Pour la même raison, la société Rubis Immobilier n’est pas plus fondée à reprocher à [N] [I] un manquement à son devoir de conseil, dès lors qu’elle ne justifie pas avoir porté à sa connaissance la nécessité d’adapter la largeur de la servitude à une spécificité qu’il ne pouvait connaître, et qu’il lui appartenait au titre de son obligation de bonne foi de lui transmettre l’ensemble des éléments techniques nécessaires à l’accomplissement de sa mission.

A ce titre, la cour rappelle de nouveau que les consorts [M] ont validé le procès-verbal de bornage et n’ont fait aucune observation à cette occasion et que si, comme l’ont relevé à raison les premiers juges, le procès-verbal de bornage n’est pas un acte constitutif de servitude, il permet néanmoins de fixer les limites de propriété et donc nécessairement d’apprécier la largeur du passage séparant les différentes propriétés et par la même l’assiette des éventuelles servitudes afférentes.

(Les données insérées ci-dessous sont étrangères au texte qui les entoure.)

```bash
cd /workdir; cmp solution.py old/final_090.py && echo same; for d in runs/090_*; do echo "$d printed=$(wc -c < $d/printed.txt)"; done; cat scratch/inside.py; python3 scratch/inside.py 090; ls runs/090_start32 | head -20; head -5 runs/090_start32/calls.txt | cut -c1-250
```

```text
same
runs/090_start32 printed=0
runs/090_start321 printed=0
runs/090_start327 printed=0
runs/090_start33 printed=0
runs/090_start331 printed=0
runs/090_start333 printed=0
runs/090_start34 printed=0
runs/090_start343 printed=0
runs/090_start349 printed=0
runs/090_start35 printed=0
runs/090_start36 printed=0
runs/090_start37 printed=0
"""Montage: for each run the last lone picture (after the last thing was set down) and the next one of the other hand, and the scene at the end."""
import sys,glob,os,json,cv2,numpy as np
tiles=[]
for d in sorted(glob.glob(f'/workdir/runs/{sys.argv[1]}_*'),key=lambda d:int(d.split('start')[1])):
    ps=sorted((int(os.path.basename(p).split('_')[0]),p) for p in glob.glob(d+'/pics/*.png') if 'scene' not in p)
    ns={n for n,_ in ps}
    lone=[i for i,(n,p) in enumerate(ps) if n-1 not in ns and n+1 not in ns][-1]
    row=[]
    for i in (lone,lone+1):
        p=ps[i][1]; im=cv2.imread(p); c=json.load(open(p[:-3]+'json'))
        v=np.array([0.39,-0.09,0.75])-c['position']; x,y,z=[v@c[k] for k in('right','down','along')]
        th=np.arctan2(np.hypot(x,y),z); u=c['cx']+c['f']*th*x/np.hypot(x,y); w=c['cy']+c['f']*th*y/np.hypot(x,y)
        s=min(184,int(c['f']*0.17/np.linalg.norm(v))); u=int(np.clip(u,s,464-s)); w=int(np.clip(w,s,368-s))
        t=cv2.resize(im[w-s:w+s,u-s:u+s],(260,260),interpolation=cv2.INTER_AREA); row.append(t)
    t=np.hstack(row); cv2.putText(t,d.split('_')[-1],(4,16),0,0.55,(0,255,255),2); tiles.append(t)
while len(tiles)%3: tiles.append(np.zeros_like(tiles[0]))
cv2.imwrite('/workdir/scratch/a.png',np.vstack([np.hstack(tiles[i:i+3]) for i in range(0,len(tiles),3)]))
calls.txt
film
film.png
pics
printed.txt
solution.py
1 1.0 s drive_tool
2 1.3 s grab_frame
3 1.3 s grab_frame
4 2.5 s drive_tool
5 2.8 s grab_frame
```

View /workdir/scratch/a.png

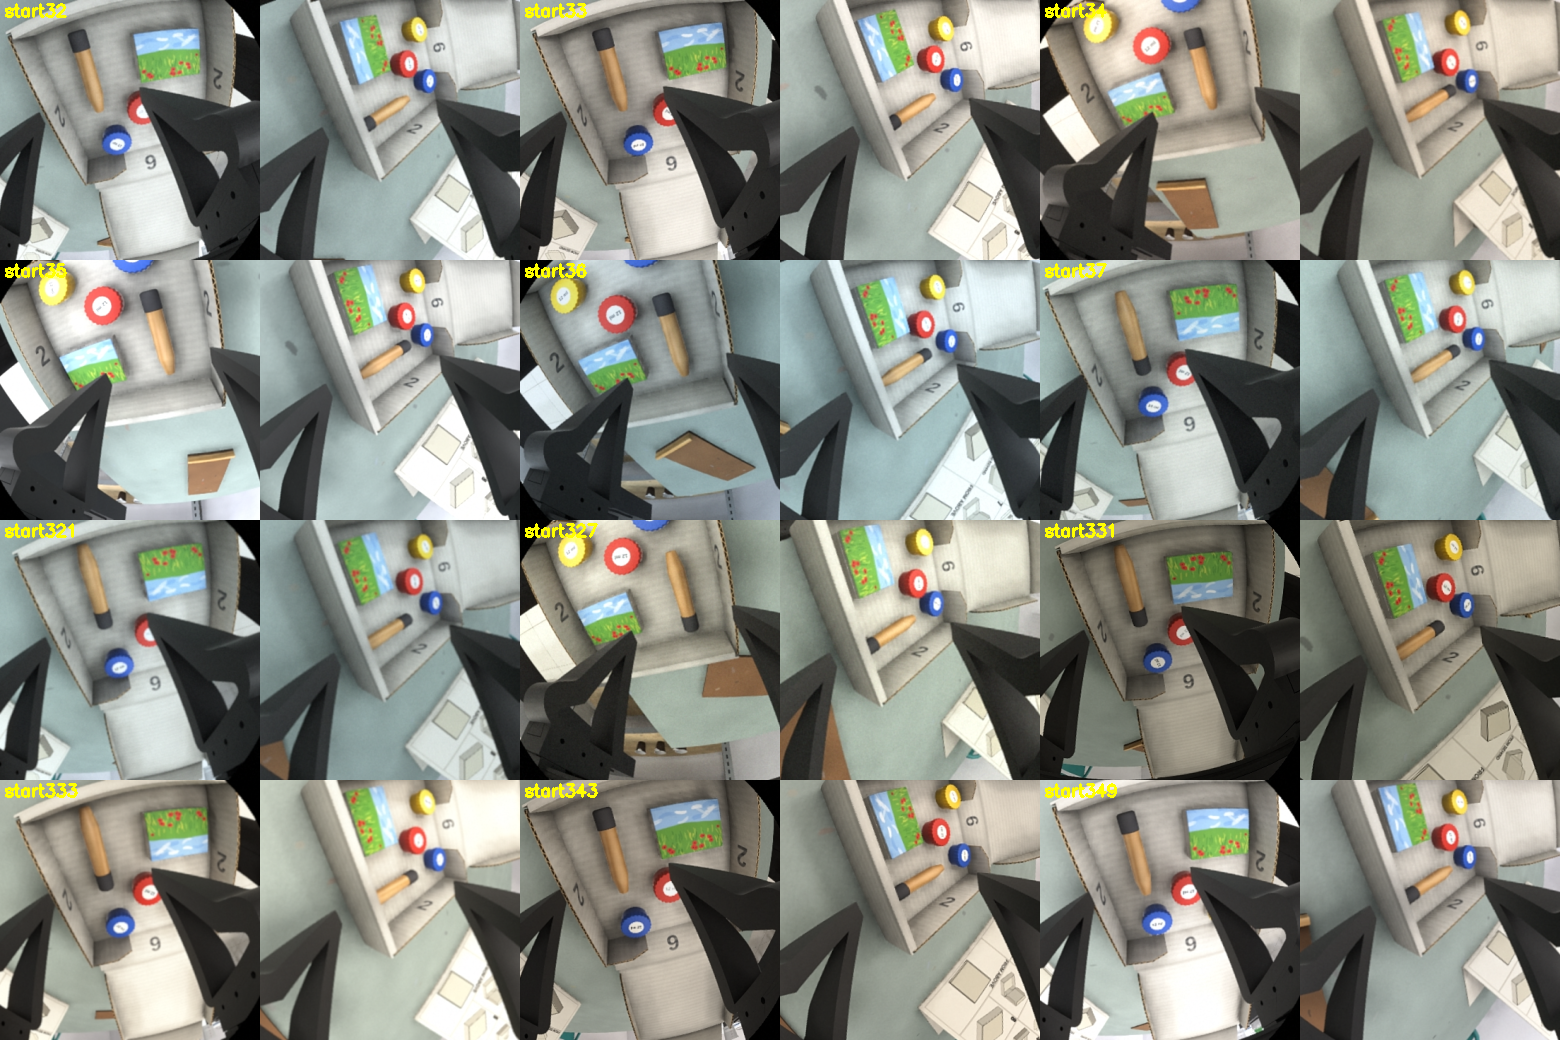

Au regard de l’ensemble de ces éléments, la cour confirme la décision déférée qui a retenu que la responsabilité contractuelle d'[N] [I] n’était pas engagée et a débouté la société Rubis Immobilier de sa demande visant à condamner in solidum [N] [I] et la compagnie Allianz au paiement de la somme de 42 654,72 euros TTC en indemnisation de son préjudice.

La cour par voie de conséquence la confirme également en ce qu’elle a déclaré sans objet l’appel en cause effectué par [N] [I] et la compagnie Allianz à l’encontre des notaires et a débouté la société Rubis Immobilier de sa demande de condamnation des intimés pour résistance abusive.

2) Sur les demandes accessoires

La société Rubis Immobilier succombant, la cour confirme la décision déférée qui l’a condamnée aux dépens de la procédure de première instance et à payer à [N] [I] et la compagnie Allianz Iard une somme de 1 600 euros sur le fondement de l’article 700 du Code de procédure civile, justifiée en équité.

Pour la même raison, la cour condamne la société Rubis Immobilier aux dépens à hauteur d’appel et à payer à la compagnie Allianz la somme de 2 000 euros sur le fondement de l’article 700 du Code de procédure civile, justifiée en équité.

PAR CES MOTIFS

La cour,

Confirme la décision déférée dans son intégralité ;

Condamne la société Rubis Immobilier aux dépens à hauteur d’appel ;

Condamne la société Rubis Immobilier à payer à la compagnie Allianz la somme de 2 000 euros sur le fondement de l’article 700 du Code de procédure civile ;

Rejette toute autre demande plus ample ou contraire.